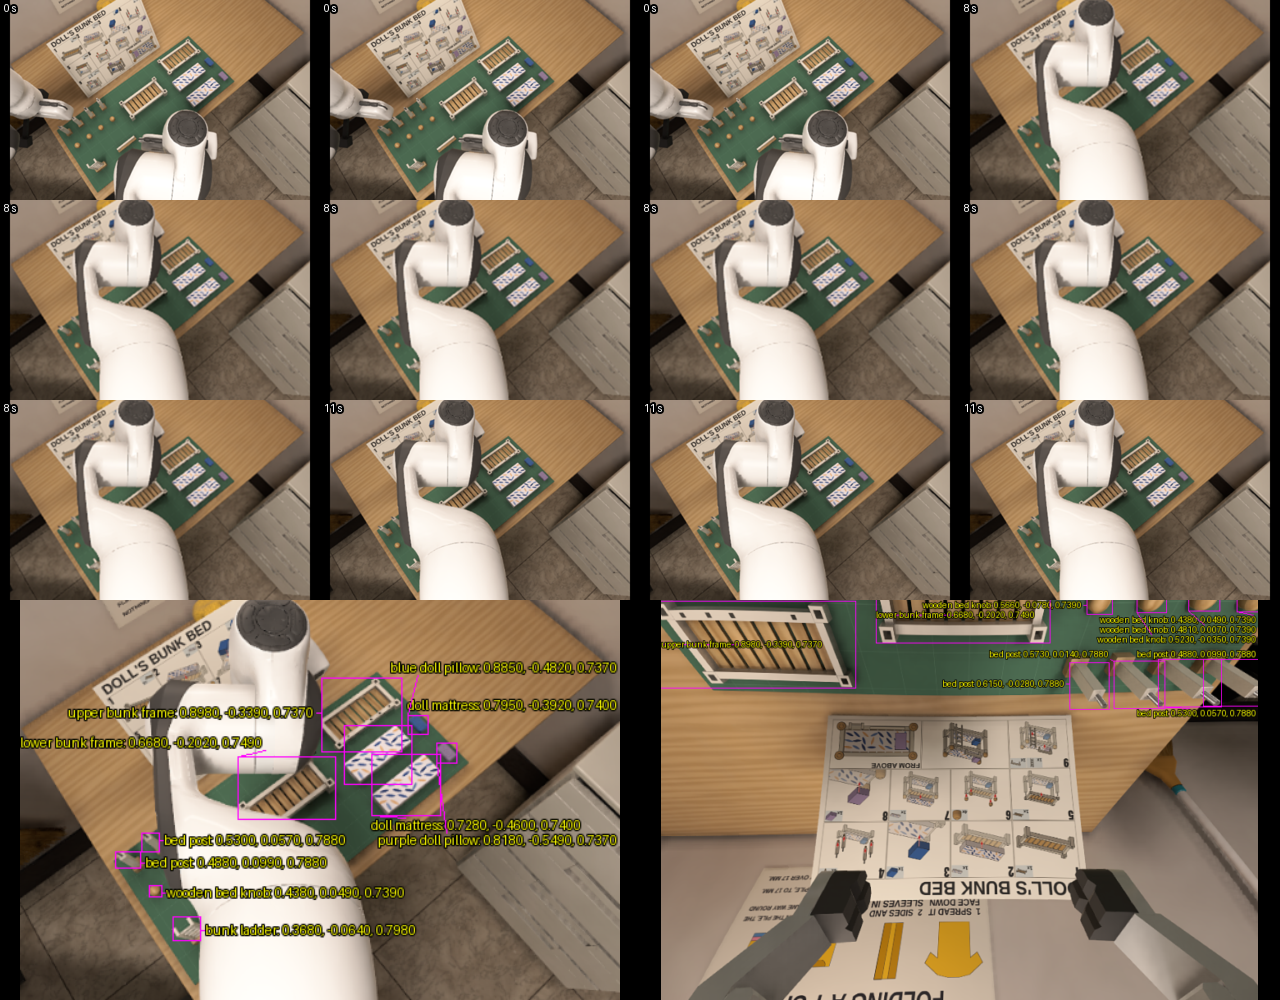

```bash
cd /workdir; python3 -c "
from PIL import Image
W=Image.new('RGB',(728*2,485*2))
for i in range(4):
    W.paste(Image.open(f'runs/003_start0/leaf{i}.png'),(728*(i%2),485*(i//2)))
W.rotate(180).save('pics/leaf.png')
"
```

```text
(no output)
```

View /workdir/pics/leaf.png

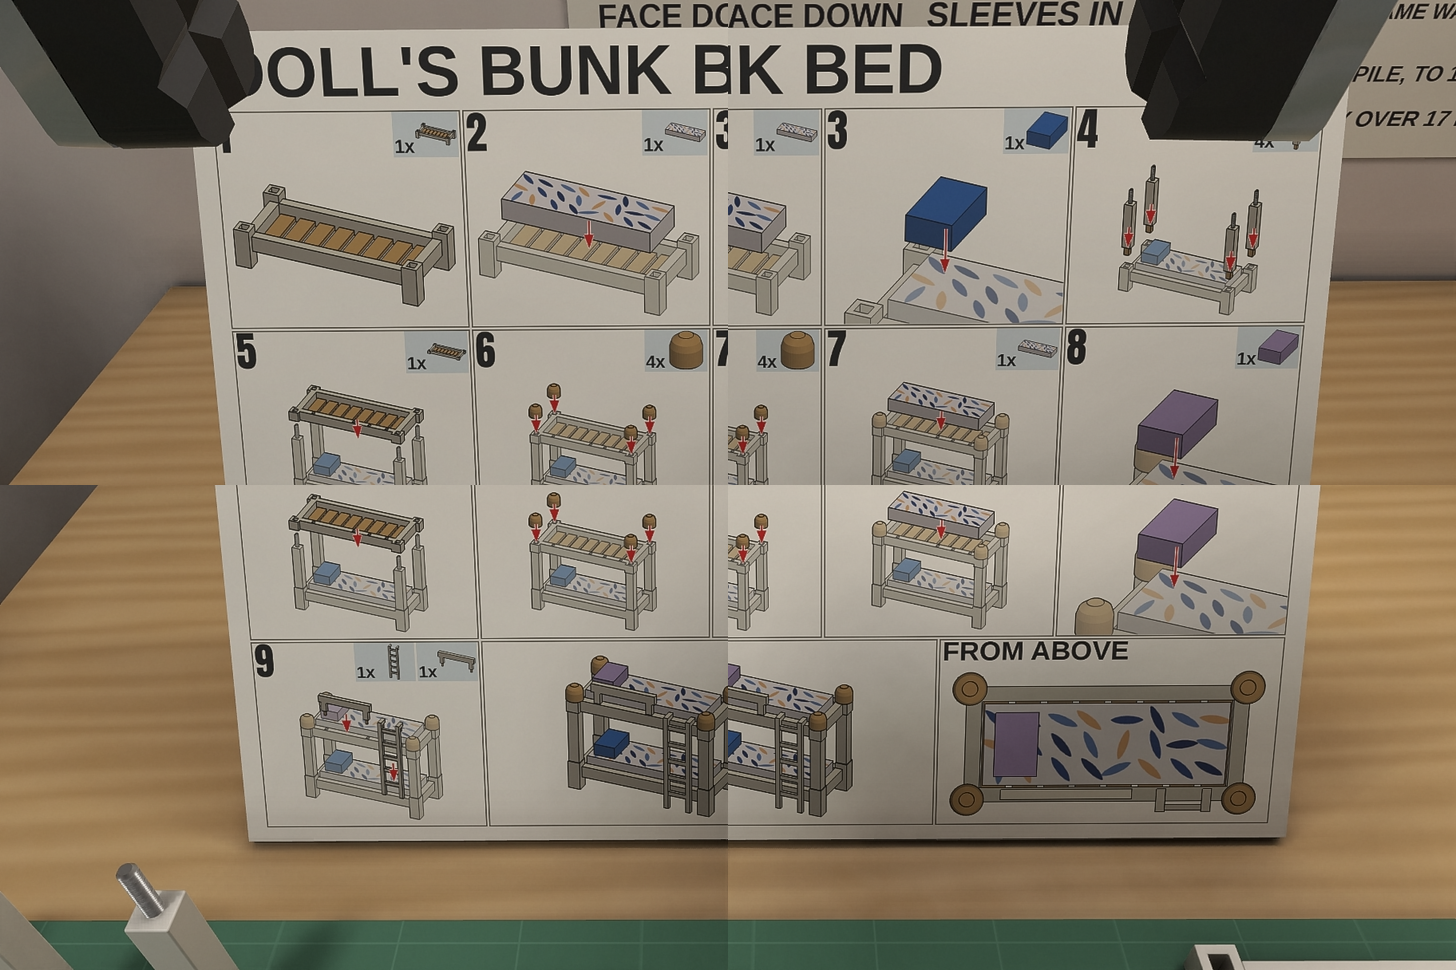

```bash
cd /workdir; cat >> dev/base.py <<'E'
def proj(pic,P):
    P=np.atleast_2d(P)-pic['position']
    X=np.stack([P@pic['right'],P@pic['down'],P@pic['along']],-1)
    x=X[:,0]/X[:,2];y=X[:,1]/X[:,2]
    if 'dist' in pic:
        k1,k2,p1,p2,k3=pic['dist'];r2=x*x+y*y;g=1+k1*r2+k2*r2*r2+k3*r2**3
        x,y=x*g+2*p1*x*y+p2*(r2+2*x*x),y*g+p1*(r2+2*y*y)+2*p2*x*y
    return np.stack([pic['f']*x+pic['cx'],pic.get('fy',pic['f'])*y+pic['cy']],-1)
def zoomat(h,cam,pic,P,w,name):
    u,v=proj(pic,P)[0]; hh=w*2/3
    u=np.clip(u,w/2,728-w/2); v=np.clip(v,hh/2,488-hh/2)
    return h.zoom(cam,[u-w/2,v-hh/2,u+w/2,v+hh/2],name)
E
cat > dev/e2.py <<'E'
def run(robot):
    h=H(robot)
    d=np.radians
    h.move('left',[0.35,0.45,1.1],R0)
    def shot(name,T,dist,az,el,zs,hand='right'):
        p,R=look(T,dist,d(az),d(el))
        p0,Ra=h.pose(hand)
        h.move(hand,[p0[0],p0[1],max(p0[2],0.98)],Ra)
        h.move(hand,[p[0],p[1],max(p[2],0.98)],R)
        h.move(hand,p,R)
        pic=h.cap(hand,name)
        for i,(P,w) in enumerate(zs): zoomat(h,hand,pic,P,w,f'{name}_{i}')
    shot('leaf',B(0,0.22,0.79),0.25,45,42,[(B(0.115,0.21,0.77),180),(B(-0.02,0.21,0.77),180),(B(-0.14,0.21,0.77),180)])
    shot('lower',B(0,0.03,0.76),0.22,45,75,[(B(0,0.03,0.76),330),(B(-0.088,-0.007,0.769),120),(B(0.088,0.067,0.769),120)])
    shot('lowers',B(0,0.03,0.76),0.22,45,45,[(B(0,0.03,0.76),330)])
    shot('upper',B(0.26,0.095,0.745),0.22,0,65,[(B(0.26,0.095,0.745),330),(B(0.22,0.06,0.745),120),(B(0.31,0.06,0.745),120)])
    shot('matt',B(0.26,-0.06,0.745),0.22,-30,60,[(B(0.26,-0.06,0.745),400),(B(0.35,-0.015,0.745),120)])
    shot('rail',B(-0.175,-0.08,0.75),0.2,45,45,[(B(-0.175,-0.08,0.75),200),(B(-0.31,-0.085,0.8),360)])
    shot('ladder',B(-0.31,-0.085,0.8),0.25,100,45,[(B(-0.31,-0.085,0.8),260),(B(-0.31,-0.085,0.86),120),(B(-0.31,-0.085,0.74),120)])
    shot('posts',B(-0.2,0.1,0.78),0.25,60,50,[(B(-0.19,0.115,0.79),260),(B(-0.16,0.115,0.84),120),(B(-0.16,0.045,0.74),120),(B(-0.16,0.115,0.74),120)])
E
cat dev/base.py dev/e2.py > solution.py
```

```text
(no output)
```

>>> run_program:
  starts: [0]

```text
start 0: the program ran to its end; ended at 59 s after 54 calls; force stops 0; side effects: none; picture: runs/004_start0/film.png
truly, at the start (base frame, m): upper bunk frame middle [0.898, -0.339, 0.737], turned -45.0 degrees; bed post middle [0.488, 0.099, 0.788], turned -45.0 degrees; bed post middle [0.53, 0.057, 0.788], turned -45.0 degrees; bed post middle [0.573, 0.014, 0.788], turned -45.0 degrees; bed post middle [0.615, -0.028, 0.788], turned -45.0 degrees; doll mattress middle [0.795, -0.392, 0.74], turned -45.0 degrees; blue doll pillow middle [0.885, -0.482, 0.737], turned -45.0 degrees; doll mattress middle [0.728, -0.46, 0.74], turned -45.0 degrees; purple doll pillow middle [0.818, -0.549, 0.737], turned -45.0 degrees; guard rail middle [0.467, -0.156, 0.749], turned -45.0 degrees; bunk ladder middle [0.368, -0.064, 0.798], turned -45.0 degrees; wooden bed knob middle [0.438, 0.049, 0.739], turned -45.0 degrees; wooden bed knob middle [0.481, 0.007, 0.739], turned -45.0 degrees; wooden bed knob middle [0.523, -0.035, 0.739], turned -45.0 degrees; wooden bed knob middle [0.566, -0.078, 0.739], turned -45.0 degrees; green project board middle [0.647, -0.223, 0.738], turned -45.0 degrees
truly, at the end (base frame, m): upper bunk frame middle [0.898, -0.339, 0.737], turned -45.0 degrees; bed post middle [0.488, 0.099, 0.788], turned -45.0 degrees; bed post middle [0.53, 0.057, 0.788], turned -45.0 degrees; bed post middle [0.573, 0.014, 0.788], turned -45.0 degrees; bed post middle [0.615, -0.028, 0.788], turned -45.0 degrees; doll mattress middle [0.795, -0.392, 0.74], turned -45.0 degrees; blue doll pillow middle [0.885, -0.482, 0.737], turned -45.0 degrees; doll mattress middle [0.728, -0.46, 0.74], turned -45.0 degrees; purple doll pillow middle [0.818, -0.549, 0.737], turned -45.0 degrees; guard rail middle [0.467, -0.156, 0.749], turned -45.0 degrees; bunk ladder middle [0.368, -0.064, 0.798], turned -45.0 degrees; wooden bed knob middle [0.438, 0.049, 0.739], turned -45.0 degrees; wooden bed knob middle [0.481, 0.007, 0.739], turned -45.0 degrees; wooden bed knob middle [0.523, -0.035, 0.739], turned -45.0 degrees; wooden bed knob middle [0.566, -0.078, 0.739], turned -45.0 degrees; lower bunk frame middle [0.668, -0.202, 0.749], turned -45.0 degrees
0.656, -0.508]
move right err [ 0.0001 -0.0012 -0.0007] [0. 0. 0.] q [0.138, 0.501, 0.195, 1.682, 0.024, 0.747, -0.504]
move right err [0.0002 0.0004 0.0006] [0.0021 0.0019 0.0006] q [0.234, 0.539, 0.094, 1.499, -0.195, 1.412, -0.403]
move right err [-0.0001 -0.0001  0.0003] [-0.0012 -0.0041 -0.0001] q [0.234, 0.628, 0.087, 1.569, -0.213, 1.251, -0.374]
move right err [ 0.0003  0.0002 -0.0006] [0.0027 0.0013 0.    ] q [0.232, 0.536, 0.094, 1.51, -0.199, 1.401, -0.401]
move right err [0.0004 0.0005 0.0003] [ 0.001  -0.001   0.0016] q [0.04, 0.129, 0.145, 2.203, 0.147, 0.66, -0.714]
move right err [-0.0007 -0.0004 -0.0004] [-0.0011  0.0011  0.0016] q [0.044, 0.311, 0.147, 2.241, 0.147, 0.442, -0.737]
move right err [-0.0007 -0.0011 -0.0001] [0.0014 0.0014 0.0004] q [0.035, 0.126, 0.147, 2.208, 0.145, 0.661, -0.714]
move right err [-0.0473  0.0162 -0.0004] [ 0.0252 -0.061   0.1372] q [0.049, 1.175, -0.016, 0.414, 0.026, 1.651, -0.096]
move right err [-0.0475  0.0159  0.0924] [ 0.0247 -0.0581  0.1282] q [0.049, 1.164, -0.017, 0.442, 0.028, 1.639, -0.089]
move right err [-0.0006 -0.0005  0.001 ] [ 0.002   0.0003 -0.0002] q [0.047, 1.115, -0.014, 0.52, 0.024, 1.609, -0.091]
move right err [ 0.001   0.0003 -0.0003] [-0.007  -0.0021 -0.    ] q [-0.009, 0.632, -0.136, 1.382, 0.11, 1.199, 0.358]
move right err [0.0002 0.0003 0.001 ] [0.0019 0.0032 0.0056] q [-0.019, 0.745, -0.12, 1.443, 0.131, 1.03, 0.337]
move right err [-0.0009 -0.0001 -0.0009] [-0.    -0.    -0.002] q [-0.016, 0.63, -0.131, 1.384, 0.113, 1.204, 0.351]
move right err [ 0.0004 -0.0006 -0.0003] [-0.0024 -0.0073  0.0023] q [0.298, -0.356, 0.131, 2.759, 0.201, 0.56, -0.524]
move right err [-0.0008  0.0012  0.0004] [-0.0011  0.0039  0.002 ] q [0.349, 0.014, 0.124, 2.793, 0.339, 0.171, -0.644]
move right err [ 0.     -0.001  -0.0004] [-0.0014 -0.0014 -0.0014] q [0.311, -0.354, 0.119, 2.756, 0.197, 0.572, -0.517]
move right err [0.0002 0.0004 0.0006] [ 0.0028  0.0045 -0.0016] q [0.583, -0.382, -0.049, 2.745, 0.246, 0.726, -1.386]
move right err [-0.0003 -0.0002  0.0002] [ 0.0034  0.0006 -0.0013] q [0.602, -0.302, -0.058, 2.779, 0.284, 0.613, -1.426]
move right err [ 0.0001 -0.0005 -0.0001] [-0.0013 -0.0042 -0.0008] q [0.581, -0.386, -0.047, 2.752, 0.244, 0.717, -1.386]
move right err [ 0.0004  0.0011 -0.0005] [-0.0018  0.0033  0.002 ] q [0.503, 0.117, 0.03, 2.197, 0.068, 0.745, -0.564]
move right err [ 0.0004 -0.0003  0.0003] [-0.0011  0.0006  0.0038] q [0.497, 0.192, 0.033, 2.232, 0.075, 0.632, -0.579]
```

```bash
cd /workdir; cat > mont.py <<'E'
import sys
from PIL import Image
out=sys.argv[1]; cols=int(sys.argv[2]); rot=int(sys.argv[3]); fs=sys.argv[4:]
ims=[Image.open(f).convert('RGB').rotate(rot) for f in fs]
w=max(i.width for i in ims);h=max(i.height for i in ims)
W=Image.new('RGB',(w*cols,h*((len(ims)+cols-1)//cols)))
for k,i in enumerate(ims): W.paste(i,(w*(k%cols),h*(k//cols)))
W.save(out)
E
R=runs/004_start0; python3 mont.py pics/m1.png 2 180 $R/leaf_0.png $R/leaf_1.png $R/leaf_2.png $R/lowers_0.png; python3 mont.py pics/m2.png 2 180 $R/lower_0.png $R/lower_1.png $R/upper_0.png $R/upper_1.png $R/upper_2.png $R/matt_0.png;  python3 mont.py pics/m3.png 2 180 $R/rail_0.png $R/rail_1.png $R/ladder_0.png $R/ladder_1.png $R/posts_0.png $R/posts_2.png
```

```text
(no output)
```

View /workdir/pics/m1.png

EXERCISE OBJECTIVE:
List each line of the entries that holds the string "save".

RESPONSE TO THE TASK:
W.rotate(180).save('pics/leaf.png')
W.save(out)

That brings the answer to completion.